Because each bootstrap sample omits roughly $1 - (1 - 1/n)^n \approx 1/e \approx 36.8%$ of the training examples, random forests support out-of-bag evaluation: each example is scored by the trees that did not see it during training, giving a near-unbiased generalization estimate without a separate validation set [2].

A random forest also has a built-in measure of variable importances. Two variants are widely used: mean decrease in impurity (MDI), which sums the impurity reductions a feature contributes across all trees, and permutation variable importances, which measures the drop in accuracy when a feature's values are randomly permuted. Permutation importance is generally preferred because MDI is biased toward features with many possible split points or high cardinality.

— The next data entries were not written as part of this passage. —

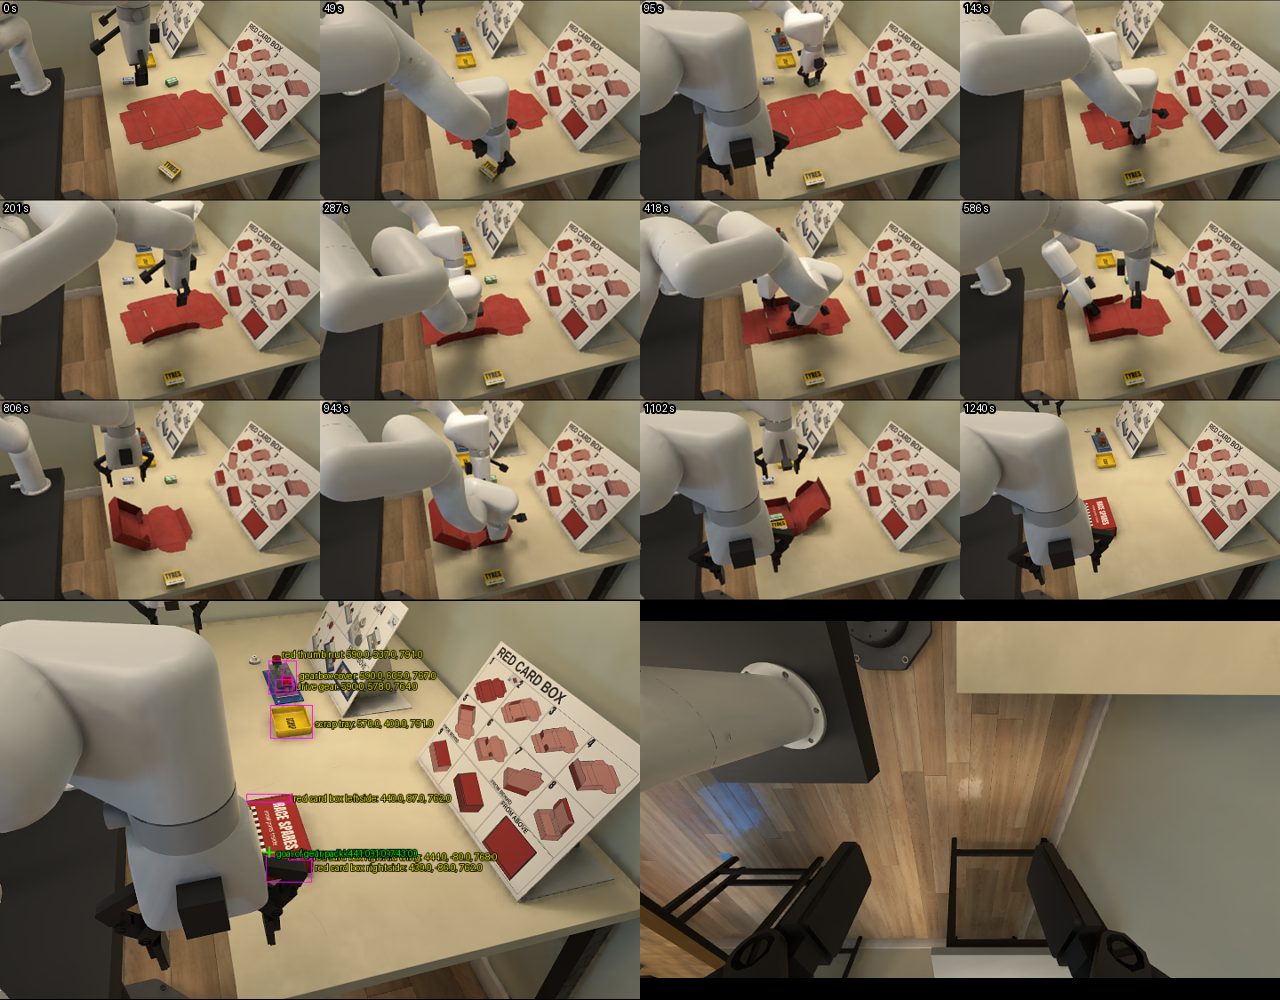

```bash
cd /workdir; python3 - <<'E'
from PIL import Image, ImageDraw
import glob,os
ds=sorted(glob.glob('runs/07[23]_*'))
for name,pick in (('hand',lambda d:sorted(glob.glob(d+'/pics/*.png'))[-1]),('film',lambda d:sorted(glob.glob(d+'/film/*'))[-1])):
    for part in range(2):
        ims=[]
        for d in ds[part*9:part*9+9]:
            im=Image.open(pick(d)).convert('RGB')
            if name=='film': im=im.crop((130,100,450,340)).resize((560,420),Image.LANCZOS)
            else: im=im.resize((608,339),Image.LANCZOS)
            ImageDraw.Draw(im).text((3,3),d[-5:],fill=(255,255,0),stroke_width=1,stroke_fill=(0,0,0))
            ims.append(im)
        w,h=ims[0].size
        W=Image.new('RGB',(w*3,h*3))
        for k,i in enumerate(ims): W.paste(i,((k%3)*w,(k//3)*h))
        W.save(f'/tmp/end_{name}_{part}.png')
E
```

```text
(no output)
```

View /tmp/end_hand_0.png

The success of random forests is sometimes described in terms of the wisdom of the crowd: independent learners that each do better than chance, when aggregated, produce far stronger predictions than any single learner. Galton's 1906 ox-weight contest is the canonical illustration.

extremely randomized trees

Extremely Randomized Trees, often abbreviated Extra-Trees, were introduced by Pierre Geurts, Damien Ernst, and Louis Wehenkel in 2006 [9]. They differ from random forests in two ways:

  1. The full training set is used to grow each tree, with no bootstrap step.
  2. At each node, the threshold for each candidate feature is drawn at random rather than chosen to maximize impurity reduction. The split is then selected as the best among these random candidates.

The extra randomization further reduces variance at the cost of a small increase in bias. In practice Extra-Trees often match random forests on accuracy while training faster, since random thresholds avoid the per-feature sort that dominates standard split search. They are available in scikit-learn as ExtraTreesClassifier and ExtraTreesRegressor [20].

gradient boosting and modern boosted trees

Gradient boosting was formalized by Jerome Friedman in 2001 in the paper "Greedy Function Approximation: A Gradient Boosting Machine" [6]. It generalizes the AdaBoost algorithm of Freund and Schapire (1995) to arbitrary differentiable loss functions [8]. The training loop is sequential rather than parallel:

  1. Initialize the model with a constant prediction.
  2. At each round $m = 1, \dots, M$:
    • Compute the negative gradient of the loss with respect to the current predictions; this is the pseudo-residual.
    • Fit a small regression tree to the pseudo-residuals.
    • Add the new tree to the ensemble, scaled by a learning rate $\eta$ (also called shrinkage).
  3. Stop when validation loss stops improving.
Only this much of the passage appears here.